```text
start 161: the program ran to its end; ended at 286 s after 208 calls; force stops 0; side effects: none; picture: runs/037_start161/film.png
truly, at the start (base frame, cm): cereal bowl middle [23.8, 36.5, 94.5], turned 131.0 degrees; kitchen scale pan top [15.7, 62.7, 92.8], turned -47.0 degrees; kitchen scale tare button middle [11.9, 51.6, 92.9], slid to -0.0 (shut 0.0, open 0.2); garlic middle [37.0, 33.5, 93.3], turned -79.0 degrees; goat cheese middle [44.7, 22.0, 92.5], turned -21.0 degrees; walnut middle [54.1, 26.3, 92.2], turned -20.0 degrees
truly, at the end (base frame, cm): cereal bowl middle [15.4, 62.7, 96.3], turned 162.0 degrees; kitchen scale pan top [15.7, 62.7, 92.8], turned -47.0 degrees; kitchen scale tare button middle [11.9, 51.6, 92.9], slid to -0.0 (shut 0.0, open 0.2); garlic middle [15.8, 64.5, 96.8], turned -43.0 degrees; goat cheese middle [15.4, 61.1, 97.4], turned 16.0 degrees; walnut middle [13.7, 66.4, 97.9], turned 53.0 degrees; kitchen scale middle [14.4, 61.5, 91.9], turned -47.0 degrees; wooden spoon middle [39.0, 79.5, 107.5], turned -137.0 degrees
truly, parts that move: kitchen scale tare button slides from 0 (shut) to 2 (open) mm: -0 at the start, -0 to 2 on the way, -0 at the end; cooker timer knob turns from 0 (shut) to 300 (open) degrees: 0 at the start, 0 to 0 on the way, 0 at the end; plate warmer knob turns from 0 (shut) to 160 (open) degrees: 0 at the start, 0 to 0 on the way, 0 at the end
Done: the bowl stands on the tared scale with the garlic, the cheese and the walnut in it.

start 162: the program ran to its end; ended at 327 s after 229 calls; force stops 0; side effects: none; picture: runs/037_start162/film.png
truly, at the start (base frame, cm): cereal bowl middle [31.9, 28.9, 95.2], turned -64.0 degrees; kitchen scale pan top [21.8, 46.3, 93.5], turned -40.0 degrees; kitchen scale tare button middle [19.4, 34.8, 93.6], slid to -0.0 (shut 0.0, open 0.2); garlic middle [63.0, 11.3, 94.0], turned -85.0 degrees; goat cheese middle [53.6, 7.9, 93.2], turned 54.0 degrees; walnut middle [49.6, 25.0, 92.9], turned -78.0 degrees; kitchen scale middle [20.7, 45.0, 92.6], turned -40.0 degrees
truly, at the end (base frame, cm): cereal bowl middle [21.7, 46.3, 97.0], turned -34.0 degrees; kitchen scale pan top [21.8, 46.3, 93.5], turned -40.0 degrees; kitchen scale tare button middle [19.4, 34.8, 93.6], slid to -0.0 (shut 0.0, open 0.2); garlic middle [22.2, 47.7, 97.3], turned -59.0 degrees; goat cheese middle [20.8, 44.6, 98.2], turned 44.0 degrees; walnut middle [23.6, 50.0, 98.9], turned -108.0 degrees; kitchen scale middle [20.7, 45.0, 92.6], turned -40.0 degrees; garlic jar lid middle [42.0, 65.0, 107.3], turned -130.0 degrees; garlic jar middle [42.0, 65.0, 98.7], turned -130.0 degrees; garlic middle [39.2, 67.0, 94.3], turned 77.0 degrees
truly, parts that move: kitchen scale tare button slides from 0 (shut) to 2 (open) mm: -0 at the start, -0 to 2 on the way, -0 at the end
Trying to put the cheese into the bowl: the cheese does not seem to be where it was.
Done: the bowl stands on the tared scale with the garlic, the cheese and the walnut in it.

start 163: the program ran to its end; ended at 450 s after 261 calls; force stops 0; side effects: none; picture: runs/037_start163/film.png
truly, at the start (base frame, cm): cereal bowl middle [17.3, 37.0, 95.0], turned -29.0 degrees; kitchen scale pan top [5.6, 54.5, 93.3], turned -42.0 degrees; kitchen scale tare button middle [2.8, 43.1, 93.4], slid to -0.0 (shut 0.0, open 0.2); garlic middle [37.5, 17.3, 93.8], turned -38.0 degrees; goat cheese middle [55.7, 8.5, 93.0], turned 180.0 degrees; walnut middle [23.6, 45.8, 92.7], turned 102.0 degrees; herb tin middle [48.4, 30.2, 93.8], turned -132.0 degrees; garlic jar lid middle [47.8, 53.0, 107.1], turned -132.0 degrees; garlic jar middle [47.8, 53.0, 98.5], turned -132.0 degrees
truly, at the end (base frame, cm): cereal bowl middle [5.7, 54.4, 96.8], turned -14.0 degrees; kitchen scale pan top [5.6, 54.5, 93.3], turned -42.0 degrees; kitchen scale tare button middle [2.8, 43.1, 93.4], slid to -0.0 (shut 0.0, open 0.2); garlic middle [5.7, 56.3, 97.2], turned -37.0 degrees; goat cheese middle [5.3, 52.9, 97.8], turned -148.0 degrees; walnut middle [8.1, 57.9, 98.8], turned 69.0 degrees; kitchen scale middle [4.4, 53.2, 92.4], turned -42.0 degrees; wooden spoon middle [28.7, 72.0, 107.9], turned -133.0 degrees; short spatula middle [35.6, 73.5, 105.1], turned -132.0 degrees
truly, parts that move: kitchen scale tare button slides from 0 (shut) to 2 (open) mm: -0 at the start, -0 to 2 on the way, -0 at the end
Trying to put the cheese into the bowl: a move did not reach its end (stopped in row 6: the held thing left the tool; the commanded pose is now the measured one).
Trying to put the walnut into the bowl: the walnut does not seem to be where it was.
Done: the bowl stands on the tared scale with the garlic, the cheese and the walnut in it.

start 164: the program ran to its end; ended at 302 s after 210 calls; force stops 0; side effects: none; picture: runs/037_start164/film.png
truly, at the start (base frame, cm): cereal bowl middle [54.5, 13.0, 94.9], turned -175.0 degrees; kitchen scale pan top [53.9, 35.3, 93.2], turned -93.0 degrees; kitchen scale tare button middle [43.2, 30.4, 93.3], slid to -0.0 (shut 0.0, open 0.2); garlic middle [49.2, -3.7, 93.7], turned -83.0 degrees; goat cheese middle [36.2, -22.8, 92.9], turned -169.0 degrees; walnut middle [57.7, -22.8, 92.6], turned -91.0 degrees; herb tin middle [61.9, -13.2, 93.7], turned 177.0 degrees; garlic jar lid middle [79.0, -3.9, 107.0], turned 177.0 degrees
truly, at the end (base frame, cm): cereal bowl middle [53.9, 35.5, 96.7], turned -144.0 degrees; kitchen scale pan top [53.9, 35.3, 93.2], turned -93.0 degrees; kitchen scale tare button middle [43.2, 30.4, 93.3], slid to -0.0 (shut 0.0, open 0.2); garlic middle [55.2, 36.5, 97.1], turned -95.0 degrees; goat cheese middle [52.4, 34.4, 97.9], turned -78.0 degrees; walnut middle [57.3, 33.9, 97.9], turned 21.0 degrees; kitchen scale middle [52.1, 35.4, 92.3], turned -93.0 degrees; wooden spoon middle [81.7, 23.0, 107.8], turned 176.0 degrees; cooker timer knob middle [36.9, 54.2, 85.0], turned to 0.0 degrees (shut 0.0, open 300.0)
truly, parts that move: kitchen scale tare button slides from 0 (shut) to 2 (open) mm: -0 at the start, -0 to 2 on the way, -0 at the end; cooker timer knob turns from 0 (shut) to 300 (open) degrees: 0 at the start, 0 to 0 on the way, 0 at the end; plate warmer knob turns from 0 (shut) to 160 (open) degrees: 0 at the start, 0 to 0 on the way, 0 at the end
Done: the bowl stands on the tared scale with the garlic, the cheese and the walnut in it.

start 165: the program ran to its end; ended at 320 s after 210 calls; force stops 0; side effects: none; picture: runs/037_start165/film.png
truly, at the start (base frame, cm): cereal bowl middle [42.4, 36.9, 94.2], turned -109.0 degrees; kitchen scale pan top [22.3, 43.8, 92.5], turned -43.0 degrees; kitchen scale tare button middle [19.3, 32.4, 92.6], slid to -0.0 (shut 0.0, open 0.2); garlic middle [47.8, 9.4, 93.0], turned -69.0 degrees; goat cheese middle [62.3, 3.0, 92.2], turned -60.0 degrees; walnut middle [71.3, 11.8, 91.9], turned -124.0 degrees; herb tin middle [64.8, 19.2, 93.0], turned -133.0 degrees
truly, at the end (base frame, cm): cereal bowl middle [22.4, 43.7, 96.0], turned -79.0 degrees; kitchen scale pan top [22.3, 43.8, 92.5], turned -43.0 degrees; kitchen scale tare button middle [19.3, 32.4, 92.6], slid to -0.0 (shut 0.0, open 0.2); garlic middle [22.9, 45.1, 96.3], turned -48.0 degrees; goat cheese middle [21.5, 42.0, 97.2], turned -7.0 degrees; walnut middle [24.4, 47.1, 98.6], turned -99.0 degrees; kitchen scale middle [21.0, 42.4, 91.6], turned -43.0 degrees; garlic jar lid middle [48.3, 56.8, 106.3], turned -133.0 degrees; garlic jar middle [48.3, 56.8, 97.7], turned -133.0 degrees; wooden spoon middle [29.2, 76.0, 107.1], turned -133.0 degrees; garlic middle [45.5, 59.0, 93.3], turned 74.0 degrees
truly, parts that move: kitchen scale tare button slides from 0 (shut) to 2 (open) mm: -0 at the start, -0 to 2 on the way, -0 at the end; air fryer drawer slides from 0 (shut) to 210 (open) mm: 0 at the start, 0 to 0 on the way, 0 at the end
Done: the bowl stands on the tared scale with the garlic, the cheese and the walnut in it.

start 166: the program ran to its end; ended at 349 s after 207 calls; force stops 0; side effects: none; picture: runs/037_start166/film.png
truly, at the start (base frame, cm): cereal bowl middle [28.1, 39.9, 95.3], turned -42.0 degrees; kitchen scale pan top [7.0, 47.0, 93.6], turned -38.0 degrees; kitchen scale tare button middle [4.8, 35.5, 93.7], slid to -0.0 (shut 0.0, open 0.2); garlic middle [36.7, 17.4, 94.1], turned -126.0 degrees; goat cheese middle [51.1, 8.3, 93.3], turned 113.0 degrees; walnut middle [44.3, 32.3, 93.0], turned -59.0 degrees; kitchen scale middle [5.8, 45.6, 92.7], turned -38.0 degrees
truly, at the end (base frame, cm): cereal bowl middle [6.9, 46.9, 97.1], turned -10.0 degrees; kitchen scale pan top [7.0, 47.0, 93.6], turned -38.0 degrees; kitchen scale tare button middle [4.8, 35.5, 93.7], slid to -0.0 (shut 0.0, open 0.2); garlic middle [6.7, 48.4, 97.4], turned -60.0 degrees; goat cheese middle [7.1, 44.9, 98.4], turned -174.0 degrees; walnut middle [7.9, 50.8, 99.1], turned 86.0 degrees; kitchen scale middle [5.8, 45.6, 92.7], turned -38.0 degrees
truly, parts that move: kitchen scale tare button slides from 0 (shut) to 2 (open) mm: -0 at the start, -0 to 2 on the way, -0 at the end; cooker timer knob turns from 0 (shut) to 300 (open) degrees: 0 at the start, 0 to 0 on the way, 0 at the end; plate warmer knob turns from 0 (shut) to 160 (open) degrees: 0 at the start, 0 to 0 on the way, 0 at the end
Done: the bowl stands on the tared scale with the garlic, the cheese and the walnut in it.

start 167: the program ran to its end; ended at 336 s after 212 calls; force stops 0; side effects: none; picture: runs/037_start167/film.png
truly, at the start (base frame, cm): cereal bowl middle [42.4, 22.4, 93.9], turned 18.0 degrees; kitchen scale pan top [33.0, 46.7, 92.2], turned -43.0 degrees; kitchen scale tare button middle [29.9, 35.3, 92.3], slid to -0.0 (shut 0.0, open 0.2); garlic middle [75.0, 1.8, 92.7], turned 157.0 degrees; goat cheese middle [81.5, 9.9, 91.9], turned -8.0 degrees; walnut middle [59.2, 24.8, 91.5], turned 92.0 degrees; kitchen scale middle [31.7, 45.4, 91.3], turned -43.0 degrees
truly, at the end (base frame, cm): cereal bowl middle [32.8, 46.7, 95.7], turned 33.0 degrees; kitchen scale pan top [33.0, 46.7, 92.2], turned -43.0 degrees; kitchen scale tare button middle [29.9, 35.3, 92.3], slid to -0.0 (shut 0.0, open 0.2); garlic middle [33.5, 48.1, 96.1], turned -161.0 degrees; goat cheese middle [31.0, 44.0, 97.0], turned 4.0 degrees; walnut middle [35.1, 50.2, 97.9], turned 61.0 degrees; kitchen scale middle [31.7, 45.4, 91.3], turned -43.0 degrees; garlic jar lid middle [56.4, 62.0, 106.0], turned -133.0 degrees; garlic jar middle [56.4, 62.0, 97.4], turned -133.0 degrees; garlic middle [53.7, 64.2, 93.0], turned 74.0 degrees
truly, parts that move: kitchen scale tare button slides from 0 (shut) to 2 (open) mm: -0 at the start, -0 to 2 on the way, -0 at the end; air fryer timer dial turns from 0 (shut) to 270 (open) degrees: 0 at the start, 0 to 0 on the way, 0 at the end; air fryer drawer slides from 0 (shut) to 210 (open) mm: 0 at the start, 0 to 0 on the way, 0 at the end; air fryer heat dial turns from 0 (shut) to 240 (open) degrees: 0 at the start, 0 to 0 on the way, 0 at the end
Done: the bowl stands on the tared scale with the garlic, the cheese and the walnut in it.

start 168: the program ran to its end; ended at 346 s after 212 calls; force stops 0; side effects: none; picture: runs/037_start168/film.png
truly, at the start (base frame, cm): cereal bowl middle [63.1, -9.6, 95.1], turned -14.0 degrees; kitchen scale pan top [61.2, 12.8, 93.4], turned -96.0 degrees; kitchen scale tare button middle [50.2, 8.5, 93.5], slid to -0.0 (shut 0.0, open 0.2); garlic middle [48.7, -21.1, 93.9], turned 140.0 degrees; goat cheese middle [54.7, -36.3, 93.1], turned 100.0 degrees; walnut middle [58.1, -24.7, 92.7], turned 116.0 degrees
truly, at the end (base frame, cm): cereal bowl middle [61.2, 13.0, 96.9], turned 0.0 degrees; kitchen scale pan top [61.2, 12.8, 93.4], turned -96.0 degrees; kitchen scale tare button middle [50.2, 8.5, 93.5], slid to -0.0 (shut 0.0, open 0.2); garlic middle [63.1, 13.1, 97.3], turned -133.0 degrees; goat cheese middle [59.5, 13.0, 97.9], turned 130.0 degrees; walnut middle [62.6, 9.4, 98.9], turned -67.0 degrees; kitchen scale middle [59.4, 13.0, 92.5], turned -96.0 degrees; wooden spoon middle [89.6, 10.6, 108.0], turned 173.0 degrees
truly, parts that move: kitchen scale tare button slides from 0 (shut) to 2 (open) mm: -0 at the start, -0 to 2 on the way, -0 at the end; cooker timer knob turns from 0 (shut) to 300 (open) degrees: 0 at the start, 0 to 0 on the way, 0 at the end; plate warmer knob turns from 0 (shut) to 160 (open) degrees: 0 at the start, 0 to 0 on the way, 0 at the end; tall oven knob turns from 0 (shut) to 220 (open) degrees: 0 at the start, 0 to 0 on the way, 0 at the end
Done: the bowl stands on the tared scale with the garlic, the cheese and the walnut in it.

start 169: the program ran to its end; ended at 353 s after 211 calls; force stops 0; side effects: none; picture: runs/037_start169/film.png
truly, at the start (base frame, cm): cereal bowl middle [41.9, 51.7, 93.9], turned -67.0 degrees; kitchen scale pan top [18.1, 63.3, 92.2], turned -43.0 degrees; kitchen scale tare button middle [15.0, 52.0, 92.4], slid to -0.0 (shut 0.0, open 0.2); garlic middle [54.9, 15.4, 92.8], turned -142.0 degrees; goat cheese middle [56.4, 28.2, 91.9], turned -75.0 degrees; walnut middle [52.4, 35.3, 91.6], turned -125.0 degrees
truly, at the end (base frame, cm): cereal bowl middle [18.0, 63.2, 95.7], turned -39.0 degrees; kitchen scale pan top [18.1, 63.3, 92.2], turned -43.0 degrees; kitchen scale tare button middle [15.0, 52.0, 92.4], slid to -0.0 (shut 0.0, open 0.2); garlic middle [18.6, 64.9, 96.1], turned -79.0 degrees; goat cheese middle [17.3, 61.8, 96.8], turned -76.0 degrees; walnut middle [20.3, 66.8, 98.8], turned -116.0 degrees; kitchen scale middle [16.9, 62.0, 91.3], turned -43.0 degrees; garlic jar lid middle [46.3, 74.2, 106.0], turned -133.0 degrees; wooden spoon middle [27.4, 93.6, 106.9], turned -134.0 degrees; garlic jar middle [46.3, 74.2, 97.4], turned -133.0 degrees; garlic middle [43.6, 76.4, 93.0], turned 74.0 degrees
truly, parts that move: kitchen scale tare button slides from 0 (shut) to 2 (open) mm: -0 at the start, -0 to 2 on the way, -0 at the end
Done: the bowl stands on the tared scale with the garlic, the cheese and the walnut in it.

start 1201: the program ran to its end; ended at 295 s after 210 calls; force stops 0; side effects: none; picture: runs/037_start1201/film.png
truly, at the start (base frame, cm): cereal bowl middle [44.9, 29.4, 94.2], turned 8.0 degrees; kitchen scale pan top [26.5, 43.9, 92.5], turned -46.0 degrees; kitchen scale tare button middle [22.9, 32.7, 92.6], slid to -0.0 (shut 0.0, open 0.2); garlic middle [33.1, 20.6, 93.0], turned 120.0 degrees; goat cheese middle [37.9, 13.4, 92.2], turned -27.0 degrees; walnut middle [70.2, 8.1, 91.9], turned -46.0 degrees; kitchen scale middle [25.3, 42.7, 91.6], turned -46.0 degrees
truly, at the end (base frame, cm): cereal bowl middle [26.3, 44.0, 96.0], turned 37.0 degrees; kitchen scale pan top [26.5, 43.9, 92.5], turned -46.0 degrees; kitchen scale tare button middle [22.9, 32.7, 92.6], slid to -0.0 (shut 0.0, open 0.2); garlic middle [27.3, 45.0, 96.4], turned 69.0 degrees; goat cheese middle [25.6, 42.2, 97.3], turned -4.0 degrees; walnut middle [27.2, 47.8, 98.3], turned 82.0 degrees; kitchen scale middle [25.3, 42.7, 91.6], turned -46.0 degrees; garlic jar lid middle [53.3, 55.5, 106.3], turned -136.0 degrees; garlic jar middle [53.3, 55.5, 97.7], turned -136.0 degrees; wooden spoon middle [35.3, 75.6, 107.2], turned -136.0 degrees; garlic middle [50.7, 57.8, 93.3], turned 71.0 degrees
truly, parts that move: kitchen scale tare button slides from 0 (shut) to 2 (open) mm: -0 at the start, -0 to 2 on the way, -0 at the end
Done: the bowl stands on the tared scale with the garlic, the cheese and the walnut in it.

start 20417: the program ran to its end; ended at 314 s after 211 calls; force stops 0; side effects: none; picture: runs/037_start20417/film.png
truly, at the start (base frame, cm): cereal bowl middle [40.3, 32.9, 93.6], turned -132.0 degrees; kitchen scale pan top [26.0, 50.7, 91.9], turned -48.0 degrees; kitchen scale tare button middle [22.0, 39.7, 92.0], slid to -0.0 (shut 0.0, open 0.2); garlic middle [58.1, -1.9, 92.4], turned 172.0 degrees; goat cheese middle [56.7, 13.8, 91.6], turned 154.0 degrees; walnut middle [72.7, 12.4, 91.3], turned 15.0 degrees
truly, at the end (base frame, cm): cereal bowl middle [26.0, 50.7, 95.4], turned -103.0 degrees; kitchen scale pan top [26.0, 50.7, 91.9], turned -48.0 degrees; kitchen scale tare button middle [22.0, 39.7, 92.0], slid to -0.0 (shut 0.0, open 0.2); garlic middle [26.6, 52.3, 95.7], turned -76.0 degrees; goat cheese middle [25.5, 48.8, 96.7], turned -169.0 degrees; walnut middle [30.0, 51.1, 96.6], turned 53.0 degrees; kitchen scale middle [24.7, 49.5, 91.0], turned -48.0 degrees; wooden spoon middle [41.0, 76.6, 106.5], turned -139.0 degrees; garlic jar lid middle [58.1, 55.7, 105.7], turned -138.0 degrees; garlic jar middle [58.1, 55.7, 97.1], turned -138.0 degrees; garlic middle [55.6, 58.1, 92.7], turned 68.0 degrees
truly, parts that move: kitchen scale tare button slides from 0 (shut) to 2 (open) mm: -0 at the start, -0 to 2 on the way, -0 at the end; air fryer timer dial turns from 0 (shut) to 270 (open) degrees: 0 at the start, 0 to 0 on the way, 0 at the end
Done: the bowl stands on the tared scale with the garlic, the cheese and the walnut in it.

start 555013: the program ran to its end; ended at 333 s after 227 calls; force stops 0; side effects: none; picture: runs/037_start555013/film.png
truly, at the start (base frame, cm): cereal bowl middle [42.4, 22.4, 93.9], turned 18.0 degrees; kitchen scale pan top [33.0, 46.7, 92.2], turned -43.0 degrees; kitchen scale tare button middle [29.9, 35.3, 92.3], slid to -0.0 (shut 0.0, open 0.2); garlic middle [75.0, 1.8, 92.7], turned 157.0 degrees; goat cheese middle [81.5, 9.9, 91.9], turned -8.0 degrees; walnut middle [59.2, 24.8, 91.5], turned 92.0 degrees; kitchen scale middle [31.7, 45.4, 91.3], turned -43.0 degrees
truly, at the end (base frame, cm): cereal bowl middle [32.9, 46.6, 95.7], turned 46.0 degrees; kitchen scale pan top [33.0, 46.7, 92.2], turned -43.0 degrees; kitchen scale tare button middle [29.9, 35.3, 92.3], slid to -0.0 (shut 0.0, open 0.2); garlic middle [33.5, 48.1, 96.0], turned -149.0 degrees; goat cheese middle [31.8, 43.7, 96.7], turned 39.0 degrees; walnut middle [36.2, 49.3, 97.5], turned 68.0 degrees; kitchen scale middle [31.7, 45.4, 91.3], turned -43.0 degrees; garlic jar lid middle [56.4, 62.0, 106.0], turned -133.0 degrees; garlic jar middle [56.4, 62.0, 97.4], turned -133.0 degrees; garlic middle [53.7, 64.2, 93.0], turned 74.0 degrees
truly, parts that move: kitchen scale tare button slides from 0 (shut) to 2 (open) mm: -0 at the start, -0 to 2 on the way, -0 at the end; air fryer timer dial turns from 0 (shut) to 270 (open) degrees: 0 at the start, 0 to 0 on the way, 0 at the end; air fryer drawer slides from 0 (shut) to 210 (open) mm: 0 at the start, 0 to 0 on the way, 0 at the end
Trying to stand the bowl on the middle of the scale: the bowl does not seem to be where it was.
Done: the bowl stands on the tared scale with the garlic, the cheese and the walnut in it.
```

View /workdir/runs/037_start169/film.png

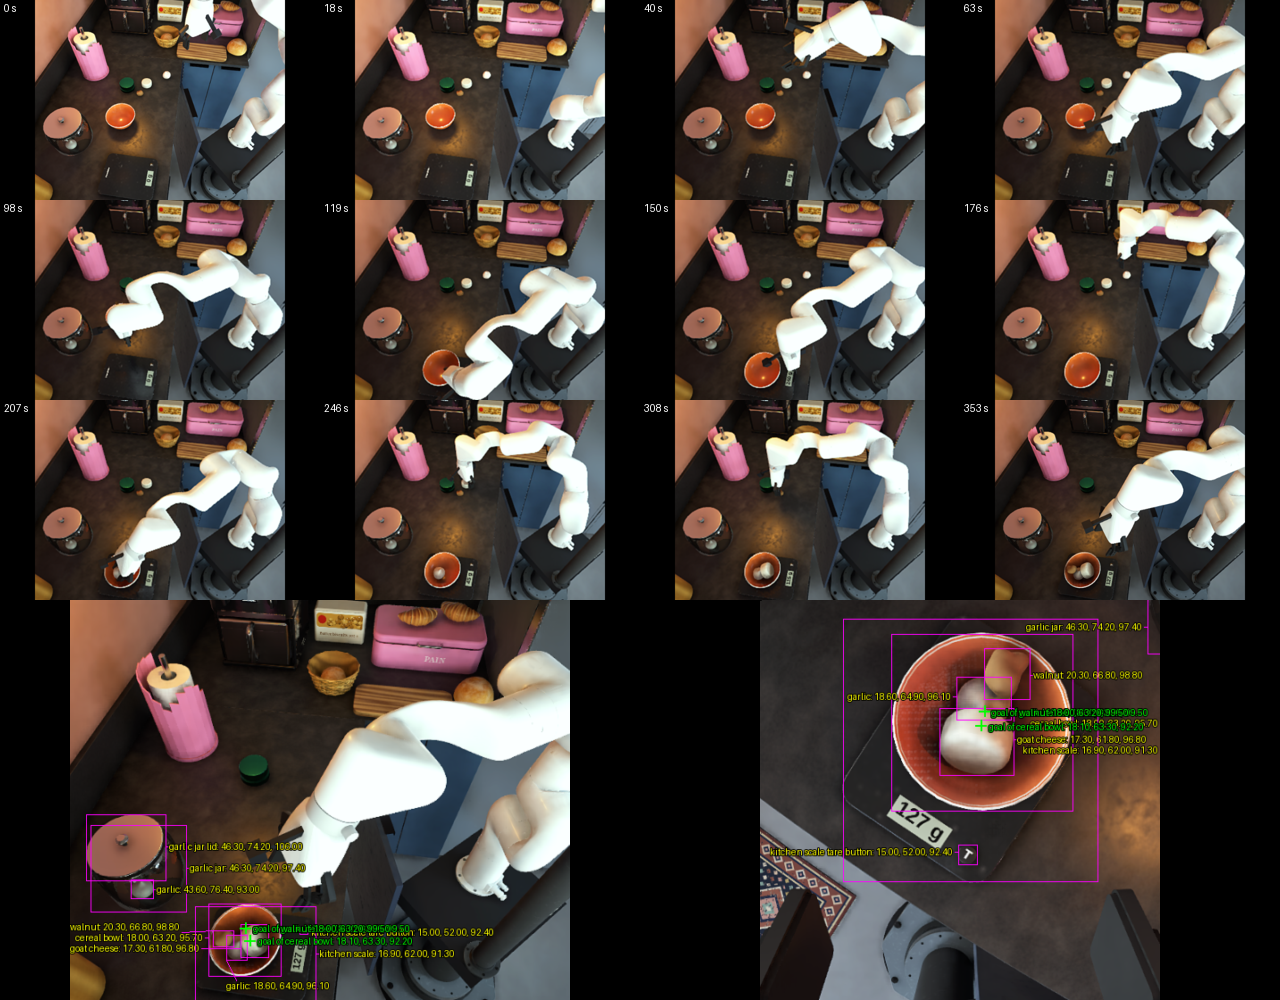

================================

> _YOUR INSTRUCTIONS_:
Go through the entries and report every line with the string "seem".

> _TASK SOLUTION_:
Trying to put the cheese into the bowl: the cheese does not seem to be where it was.
Trying to put the walnut into the bowl: the walnut does not seem to be where it was.
Trying to stand the bowl on the middle of the scale: the bowl does not seem to be where it was.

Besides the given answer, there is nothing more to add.